One Year Later, Mumbai Chabad House Survivor Turns Three
November 19, 2009 | Israel | Vetting explained
(lubavitch.com) Moshe Zvi Holtzberg entered the party tent in Kfar Chabad, Israel, escorted by his two grandmothers and his nursemaid Sandra Samuel. Although the evening's emcee had warned the large audience that a three-year old might easily be crowd-shy, he smiled as he climbed up on a Victorian couch to get his first haircut.
Moshe's grandfathers Nachman Holtzberg and Shimon Rosenberg each cut a curl from Moshe's shoulder-length auburn hair, followed by a line-up of distinguished Israeli Rabbis and public figures. The three-year old boy stood quietly, accepting miniature chocolate bars from the bearded rabbis as they snipped his locks. At last, when Grandfather Holtzberg swept him into his arms, he laughed.
Conspicuously absent from the celebration were Moshe's late parents, Rivkah and Gavriel Holtzberg. Terrorists murdered them one year earlier in Mumbai, India where they were serving as outreach emissaries of the Chabad movement.

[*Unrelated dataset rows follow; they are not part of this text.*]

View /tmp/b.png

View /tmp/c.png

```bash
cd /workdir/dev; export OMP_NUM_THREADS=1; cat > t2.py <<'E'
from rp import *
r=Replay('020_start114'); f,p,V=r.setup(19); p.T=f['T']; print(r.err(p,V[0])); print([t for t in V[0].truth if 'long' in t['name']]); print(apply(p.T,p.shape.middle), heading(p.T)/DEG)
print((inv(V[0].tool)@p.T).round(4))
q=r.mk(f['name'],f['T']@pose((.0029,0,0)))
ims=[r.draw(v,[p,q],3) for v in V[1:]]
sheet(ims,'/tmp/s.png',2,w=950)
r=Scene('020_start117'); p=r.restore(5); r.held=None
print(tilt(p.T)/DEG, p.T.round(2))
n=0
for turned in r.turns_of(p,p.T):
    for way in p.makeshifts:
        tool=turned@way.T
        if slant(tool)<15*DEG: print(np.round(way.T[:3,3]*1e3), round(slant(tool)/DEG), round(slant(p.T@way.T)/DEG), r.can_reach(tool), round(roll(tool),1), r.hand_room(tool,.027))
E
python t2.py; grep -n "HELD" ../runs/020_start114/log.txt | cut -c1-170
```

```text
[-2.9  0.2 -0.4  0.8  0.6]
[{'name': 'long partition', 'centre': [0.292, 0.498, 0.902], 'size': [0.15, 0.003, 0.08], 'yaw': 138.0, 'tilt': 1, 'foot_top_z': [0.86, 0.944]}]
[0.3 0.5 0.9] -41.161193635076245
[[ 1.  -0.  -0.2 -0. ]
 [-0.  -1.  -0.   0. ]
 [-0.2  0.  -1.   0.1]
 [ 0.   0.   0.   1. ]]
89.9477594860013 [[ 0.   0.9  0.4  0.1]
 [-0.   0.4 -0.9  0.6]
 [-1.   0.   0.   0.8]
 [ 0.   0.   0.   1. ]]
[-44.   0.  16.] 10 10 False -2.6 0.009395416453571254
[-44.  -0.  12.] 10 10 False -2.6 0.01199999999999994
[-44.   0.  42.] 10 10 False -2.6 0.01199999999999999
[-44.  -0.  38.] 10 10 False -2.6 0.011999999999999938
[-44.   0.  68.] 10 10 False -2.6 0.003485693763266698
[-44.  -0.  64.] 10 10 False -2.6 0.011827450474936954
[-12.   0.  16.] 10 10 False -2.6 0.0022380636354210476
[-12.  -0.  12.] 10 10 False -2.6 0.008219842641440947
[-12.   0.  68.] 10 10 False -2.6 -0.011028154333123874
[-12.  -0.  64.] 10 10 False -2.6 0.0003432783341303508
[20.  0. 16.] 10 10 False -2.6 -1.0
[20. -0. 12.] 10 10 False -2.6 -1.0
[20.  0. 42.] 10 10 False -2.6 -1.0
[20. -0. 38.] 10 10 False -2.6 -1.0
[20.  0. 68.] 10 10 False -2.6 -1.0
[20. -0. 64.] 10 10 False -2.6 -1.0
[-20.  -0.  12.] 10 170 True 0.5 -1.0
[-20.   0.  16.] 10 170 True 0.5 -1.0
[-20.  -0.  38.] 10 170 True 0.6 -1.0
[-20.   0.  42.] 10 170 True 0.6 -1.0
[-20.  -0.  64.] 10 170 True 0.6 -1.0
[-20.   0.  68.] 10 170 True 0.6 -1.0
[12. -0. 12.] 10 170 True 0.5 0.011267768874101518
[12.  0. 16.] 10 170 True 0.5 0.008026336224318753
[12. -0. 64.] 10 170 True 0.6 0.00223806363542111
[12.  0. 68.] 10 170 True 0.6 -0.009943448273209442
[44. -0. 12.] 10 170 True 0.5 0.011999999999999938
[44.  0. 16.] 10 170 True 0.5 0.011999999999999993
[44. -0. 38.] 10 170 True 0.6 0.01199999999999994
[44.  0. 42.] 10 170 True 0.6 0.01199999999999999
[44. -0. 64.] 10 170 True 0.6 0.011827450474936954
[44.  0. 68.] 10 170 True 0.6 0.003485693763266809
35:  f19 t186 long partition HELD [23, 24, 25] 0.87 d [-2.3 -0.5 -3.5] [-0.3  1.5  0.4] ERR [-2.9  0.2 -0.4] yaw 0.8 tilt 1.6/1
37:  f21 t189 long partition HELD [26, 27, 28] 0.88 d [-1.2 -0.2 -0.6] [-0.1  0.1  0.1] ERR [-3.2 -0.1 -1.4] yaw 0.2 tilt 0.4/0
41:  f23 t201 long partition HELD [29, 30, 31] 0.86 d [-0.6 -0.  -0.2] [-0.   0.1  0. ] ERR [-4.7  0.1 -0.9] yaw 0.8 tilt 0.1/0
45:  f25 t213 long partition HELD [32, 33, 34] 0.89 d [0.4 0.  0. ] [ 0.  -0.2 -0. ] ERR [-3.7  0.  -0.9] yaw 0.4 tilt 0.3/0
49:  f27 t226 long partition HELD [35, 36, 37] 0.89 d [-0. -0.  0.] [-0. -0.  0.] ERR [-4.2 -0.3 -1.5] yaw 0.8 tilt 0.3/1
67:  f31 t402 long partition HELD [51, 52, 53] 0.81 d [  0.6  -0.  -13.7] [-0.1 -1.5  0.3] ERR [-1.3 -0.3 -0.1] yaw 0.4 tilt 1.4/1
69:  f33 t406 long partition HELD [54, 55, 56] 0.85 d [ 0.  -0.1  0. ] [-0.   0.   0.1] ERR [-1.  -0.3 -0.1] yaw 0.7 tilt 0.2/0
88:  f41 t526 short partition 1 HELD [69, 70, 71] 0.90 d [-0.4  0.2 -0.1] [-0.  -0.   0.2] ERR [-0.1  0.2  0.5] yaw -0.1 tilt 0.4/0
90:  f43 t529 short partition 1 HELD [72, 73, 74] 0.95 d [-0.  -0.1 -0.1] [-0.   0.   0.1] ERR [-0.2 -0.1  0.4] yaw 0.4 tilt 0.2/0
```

Samuel rescued Moshe, extricating him from the community center attacked by the terrorists.
"Memorial ceremonies are usually thought to elevate the souls of the departed," said Moshe's great uncle, Rabbi Yitzhak Grossman who heads the Midgal Ohr network of educational Institutions, "But Rivkah and Gavriel have elevated our souls tonight."